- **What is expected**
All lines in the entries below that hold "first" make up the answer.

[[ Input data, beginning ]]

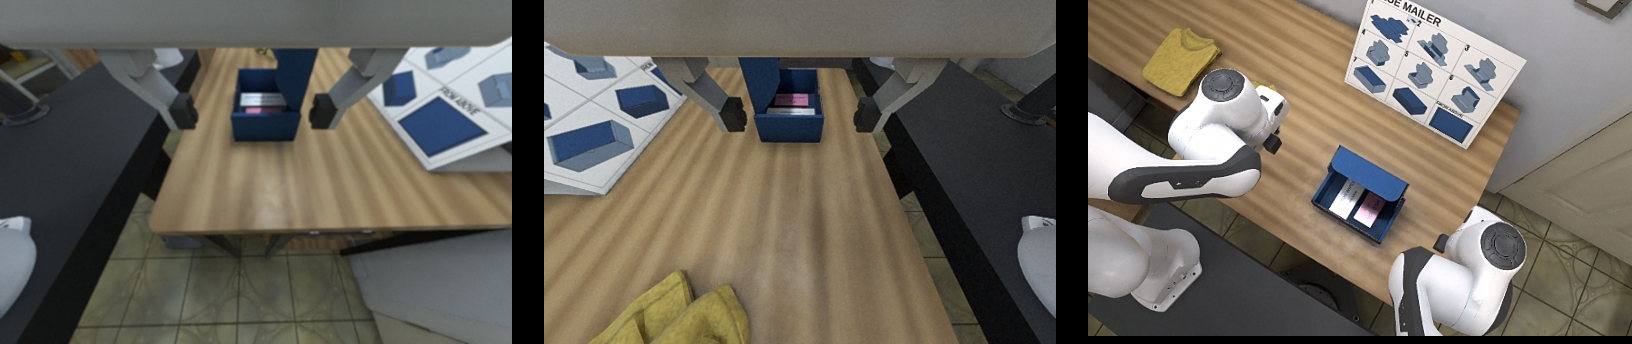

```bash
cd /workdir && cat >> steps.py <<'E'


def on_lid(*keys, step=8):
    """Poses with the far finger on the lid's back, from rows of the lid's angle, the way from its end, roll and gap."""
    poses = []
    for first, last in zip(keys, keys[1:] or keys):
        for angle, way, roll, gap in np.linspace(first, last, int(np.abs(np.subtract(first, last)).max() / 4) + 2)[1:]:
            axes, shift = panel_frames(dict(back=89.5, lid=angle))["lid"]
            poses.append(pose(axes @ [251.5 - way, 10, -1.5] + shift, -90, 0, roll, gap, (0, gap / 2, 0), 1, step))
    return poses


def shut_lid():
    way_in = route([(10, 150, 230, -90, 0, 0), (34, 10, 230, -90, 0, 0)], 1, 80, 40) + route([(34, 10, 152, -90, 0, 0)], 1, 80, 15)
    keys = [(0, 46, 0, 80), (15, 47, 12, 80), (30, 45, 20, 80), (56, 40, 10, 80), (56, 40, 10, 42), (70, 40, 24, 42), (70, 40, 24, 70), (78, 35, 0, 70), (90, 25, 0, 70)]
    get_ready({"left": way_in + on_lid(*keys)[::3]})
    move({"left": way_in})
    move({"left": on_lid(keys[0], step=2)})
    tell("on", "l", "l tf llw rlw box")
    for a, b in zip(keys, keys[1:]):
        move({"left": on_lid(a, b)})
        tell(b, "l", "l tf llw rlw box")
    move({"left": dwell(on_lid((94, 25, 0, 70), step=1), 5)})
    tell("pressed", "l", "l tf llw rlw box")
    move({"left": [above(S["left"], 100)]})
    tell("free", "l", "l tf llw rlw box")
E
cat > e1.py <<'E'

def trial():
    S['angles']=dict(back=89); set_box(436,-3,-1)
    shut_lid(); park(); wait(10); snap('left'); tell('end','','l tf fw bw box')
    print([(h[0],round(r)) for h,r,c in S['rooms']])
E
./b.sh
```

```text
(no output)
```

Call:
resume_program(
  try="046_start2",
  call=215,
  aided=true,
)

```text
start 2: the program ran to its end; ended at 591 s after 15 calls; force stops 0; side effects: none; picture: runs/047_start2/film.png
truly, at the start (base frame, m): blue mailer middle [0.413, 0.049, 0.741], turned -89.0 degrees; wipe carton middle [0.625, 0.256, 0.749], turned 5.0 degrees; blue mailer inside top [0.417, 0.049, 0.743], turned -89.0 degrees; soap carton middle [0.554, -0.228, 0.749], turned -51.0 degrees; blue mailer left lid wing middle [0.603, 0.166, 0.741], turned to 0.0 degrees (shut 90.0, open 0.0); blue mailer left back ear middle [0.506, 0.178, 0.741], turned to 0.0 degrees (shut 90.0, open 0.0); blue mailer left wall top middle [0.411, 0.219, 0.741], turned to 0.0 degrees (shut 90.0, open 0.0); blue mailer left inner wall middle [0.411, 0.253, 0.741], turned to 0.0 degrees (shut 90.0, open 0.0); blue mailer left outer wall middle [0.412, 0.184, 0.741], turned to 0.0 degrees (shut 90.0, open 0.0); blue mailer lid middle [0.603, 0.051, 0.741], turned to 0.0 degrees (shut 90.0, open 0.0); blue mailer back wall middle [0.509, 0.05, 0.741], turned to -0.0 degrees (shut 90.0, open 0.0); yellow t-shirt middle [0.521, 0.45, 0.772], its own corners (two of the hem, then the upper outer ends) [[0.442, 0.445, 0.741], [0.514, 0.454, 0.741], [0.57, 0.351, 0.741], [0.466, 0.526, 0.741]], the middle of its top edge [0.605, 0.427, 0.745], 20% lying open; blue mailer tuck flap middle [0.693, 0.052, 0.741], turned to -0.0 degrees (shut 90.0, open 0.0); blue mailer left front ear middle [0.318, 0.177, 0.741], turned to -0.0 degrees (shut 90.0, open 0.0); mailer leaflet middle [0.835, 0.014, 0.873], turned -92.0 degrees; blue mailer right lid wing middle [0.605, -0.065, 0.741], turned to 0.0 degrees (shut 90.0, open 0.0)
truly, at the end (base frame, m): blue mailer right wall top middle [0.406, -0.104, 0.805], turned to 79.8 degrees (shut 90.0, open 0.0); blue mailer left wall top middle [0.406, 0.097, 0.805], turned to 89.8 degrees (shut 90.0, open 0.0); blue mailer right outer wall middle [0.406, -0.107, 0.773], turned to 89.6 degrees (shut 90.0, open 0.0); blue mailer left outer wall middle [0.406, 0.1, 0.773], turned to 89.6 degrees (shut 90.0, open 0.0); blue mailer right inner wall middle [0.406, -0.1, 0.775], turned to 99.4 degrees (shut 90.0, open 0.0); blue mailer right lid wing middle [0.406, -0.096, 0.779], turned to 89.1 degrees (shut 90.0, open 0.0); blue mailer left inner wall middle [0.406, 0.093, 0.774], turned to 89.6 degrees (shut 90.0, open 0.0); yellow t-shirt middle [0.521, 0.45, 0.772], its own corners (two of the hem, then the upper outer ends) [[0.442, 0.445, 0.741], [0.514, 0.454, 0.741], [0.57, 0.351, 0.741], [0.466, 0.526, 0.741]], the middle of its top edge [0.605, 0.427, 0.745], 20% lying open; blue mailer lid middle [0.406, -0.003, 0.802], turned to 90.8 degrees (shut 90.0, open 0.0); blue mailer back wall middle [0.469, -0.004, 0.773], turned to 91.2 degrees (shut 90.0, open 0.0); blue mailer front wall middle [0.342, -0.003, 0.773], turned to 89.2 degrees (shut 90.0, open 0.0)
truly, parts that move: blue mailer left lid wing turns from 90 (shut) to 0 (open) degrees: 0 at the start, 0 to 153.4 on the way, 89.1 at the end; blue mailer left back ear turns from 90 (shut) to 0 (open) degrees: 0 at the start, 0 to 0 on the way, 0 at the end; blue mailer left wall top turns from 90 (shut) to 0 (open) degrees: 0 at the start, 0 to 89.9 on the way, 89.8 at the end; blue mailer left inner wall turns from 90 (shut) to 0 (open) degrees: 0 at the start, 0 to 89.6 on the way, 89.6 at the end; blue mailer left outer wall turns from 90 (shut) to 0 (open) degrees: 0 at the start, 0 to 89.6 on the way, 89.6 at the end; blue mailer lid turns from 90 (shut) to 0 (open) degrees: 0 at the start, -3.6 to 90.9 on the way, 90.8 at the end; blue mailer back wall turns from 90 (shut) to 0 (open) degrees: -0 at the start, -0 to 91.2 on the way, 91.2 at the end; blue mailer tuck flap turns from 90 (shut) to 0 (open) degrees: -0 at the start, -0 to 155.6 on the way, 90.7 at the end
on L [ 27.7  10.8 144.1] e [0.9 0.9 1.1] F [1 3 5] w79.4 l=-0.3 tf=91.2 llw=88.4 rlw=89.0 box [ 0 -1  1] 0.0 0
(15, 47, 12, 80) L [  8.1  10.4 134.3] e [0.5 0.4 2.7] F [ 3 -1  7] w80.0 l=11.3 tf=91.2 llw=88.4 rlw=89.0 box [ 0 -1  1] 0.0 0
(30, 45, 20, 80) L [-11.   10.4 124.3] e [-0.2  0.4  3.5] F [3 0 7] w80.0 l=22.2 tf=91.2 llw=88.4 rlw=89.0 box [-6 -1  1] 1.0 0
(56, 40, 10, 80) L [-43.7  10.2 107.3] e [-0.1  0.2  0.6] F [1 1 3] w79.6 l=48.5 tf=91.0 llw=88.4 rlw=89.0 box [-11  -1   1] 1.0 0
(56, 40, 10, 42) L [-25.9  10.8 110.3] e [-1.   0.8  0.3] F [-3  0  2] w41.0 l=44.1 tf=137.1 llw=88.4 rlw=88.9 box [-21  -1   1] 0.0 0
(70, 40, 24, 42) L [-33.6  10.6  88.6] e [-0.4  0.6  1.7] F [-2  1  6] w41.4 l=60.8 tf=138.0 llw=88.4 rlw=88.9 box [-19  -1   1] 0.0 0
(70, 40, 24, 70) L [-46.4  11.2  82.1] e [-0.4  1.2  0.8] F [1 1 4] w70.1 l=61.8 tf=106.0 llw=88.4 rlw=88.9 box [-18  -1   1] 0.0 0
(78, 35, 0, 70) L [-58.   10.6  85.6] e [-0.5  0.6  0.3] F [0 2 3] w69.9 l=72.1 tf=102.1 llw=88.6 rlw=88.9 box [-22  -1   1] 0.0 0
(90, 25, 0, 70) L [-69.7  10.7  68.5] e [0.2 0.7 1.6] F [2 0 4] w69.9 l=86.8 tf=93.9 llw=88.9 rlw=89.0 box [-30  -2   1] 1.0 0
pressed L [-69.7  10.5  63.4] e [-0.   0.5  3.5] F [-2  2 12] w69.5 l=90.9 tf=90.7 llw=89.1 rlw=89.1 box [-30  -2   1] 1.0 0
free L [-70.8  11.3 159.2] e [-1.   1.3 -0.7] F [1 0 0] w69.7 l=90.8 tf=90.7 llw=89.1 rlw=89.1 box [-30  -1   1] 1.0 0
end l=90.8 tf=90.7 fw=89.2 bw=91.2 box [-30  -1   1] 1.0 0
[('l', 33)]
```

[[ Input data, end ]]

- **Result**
    for first, last in zip(keys, keys[1:] or keys):
        for angle, way, roll, gap in np.linspace(first, last, int(np.abs(np.subtract(first, last)).max() / 4) + 2)[1:]:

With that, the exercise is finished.